By Rachel Avraham | | Topics: Holocaust Survivors, Greek Jews
Greek Prime Minister George Papandreou looks up and around at the photographs displayd at the "Hall of Names" commemorating the six million Jews killed by the Nazis during World War II. Most of Greece's Jewish community were among that number. Photo: Kobi Gideon/Flash90

The first Jews settled in Ioannina in 70 CE, right after the destruction of the Second Temple by the Romans. According to the Oral Tradition, the lives of the Romaniot Jews were spared by Titus when he decided to dump them on the Albanian coast instead of drowning them in the sea. Most of these same Jews would eventually make their way to Ioannina, which would become the center of Romaniot Jewry. During the first half of the 13th century, these Jews would suffer from various persecutions. However, things improved for the Jews under the reign of Emperor Andronicus II Palaeologus. When the Ottoman Turks arrived in Ioannina in 1431, they found a sizable Romaniot Jewish community.
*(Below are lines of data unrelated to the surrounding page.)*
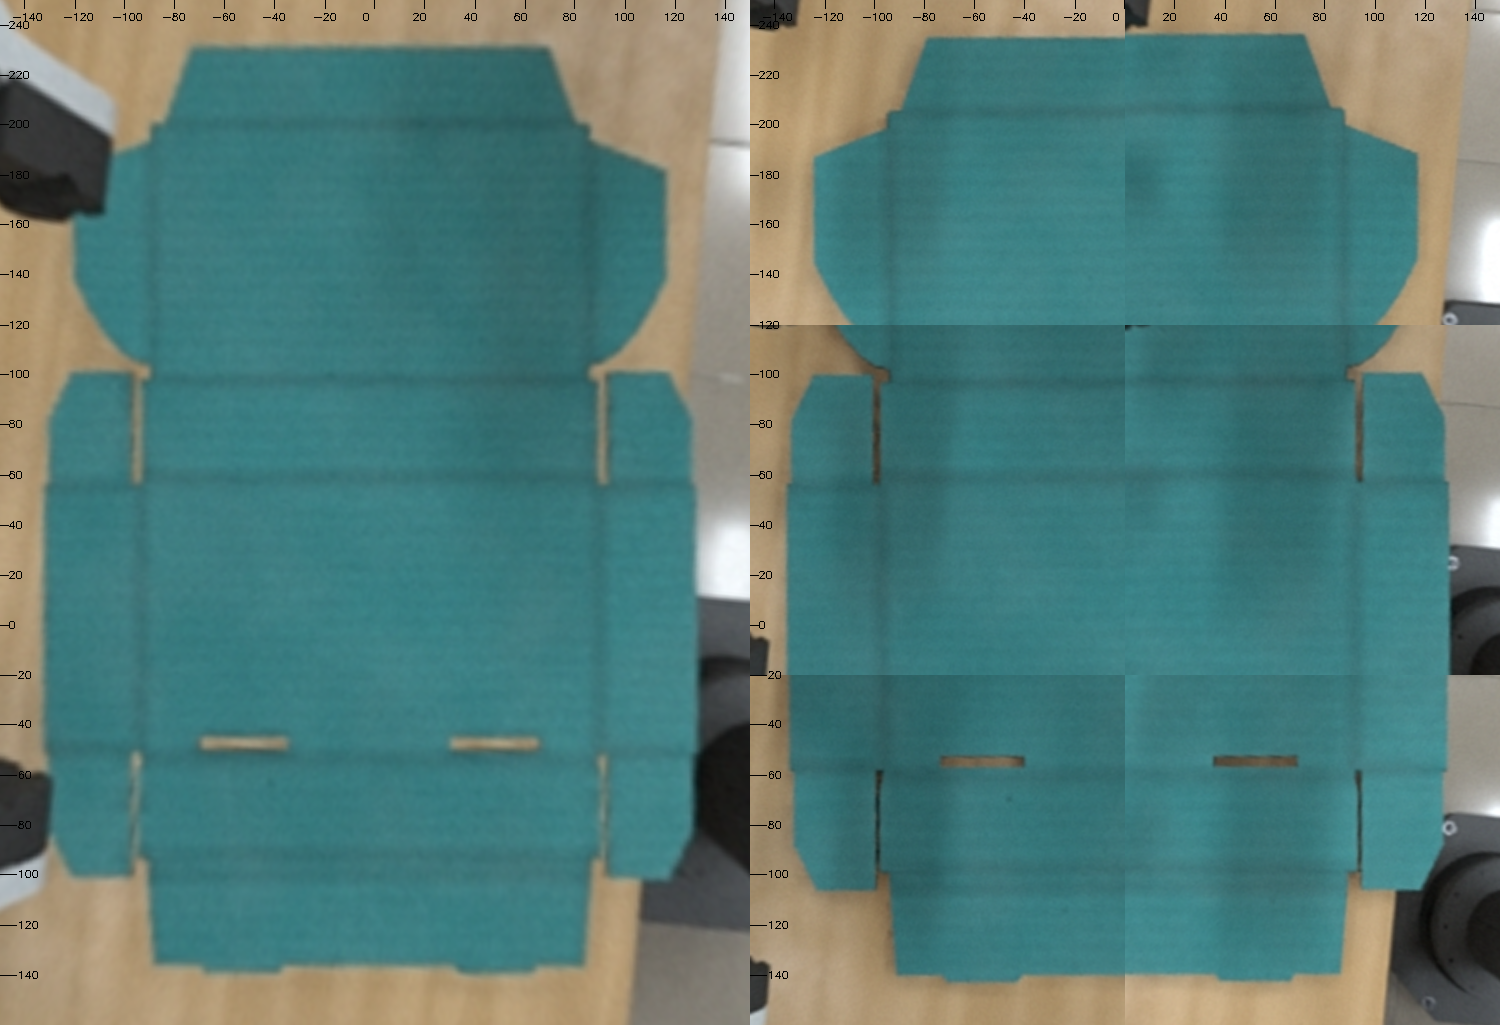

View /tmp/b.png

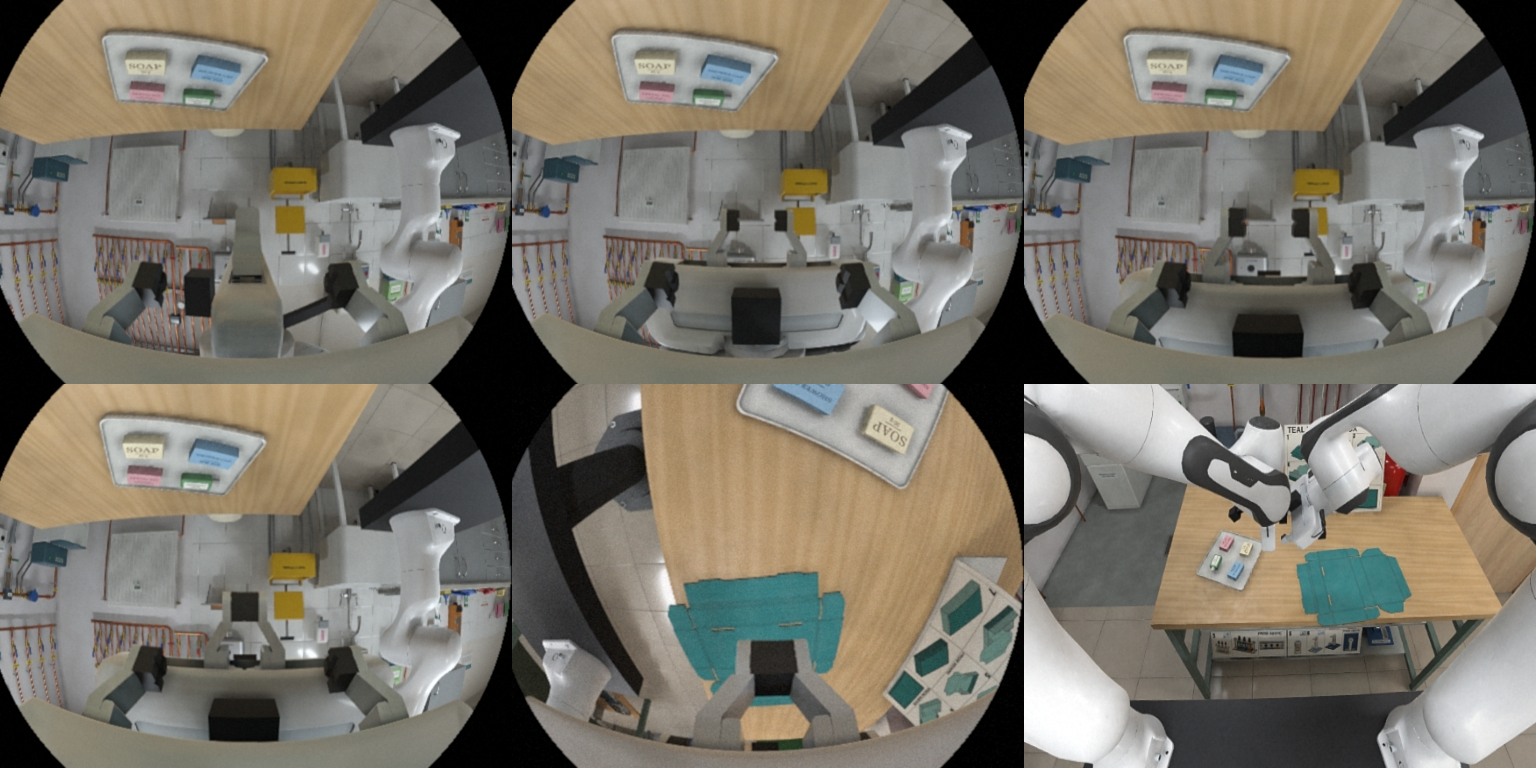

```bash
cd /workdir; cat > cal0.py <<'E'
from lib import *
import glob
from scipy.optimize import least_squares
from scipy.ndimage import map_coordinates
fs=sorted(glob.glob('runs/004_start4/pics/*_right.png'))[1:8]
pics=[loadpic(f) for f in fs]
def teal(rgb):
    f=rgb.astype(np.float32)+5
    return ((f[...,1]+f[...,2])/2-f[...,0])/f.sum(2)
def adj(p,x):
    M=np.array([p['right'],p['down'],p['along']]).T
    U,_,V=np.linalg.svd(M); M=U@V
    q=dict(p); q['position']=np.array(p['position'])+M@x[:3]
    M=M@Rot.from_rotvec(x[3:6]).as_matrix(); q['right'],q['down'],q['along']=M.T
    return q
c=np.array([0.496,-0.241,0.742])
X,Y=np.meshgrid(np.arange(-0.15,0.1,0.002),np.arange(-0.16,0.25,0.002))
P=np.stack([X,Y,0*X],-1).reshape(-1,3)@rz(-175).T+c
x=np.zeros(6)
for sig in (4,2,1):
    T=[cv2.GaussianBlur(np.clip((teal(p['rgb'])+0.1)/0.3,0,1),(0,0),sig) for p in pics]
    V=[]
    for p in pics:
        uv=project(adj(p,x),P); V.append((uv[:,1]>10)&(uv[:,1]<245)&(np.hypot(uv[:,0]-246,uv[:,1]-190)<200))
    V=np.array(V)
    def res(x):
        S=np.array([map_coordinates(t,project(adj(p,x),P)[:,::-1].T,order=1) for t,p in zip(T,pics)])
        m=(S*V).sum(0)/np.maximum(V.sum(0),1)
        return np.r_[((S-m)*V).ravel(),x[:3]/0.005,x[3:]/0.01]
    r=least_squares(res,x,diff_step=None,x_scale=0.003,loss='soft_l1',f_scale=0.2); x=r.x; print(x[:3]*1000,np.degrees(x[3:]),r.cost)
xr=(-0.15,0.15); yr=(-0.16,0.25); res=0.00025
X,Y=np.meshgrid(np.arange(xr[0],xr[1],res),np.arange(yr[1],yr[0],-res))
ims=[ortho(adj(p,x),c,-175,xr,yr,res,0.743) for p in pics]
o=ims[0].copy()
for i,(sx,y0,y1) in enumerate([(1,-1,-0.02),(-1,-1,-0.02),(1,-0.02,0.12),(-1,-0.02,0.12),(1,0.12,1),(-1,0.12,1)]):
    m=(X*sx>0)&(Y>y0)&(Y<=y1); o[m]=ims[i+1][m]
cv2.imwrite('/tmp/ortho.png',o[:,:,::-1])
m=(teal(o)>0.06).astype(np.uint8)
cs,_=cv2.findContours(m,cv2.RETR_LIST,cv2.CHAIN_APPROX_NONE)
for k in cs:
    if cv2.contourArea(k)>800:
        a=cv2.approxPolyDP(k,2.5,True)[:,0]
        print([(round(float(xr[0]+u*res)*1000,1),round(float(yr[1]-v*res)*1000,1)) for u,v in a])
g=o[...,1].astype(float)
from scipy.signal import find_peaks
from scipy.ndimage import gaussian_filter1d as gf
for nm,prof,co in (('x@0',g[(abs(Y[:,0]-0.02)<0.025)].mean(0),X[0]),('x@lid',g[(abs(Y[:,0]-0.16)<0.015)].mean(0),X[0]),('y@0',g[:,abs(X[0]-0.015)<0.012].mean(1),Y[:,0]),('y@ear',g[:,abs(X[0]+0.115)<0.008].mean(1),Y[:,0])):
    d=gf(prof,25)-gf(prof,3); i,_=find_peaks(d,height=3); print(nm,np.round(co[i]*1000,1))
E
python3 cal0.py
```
Under Ottoman Turkish rule, a sizable community of Sephardic Jews who were expelled from Spain and Sicily in 1492 would arrive in Ioannina under the invitation of Sultan Bayazid II. I am a direct descendent of these Jews. Aviva Ben-Ur noted in Sephardic Jews in America: A Diasporic History that Sultan Bayazid II saw the expulsion of the Jews from Spain as an...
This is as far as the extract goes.